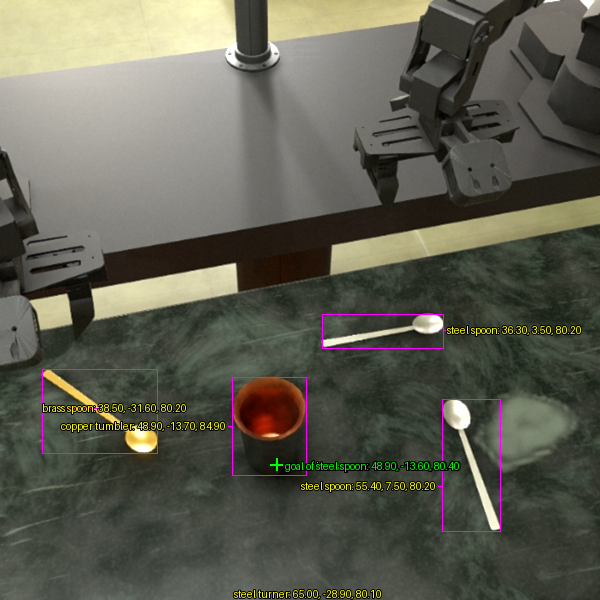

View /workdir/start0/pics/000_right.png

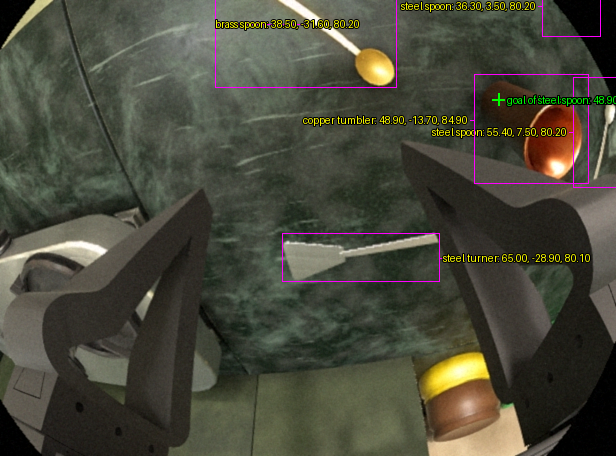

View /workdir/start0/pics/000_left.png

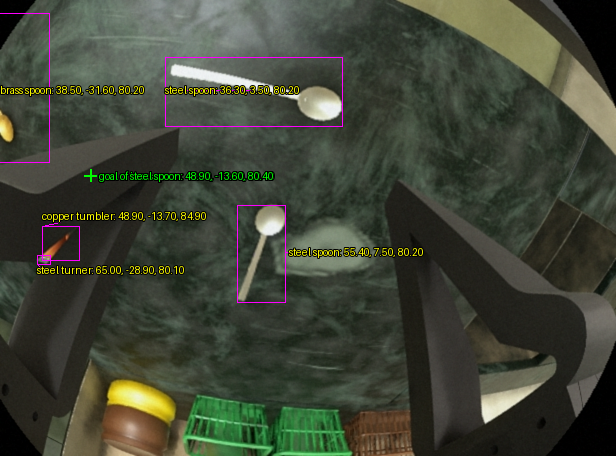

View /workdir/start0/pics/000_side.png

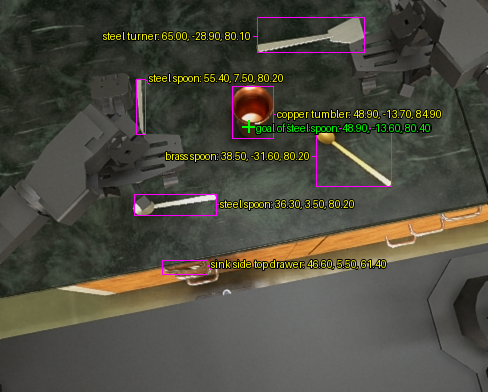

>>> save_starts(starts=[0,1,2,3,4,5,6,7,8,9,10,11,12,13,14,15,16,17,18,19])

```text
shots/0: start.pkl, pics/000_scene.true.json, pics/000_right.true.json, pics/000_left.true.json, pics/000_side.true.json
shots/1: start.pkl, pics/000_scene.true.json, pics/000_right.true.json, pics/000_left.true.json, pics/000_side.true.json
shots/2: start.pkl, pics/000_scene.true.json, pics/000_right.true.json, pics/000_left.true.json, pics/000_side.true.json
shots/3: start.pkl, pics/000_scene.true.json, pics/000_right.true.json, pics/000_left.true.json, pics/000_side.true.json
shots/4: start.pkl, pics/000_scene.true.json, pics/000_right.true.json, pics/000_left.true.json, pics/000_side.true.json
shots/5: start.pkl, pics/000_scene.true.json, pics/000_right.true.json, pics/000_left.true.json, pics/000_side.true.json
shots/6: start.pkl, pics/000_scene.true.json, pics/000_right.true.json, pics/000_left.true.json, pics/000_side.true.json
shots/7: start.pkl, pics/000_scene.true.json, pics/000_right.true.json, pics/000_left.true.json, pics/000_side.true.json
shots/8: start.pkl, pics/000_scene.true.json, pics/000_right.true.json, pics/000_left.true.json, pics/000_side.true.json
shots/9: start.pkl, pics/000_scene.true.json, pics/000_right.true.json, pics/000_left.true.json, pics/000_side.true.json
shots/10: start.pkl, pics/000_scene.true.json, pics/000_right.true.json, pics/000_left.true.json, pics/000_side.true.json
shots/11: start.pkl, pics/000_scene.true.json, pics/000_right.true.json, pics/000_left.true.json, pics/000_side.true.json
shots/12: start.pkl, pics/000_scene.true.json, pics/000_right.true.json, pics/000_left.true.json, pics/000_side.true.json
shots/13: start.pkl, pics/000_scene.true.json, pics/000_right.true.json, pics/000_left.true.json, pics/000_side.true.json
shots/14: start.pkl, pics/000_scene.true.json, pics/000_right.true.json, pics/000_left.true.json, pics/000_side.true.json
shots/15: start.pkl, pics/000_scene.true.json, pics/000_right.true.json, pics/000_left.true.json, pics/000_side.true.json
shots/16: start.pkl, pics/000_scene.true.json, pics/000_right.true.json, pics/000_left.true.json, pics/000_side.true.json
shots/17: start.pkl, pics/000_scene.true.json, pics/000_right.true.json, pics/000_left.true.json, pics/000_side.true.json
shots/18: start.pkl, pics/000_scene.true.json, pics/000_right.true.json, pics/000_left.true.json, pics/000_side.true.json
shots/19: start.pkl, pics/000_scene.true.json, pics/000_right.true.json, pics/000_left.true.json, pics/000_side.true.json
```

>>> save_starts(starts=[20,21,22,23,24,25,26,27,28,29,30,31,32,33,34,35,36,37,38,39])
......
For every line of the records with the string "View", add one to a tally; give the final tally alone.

3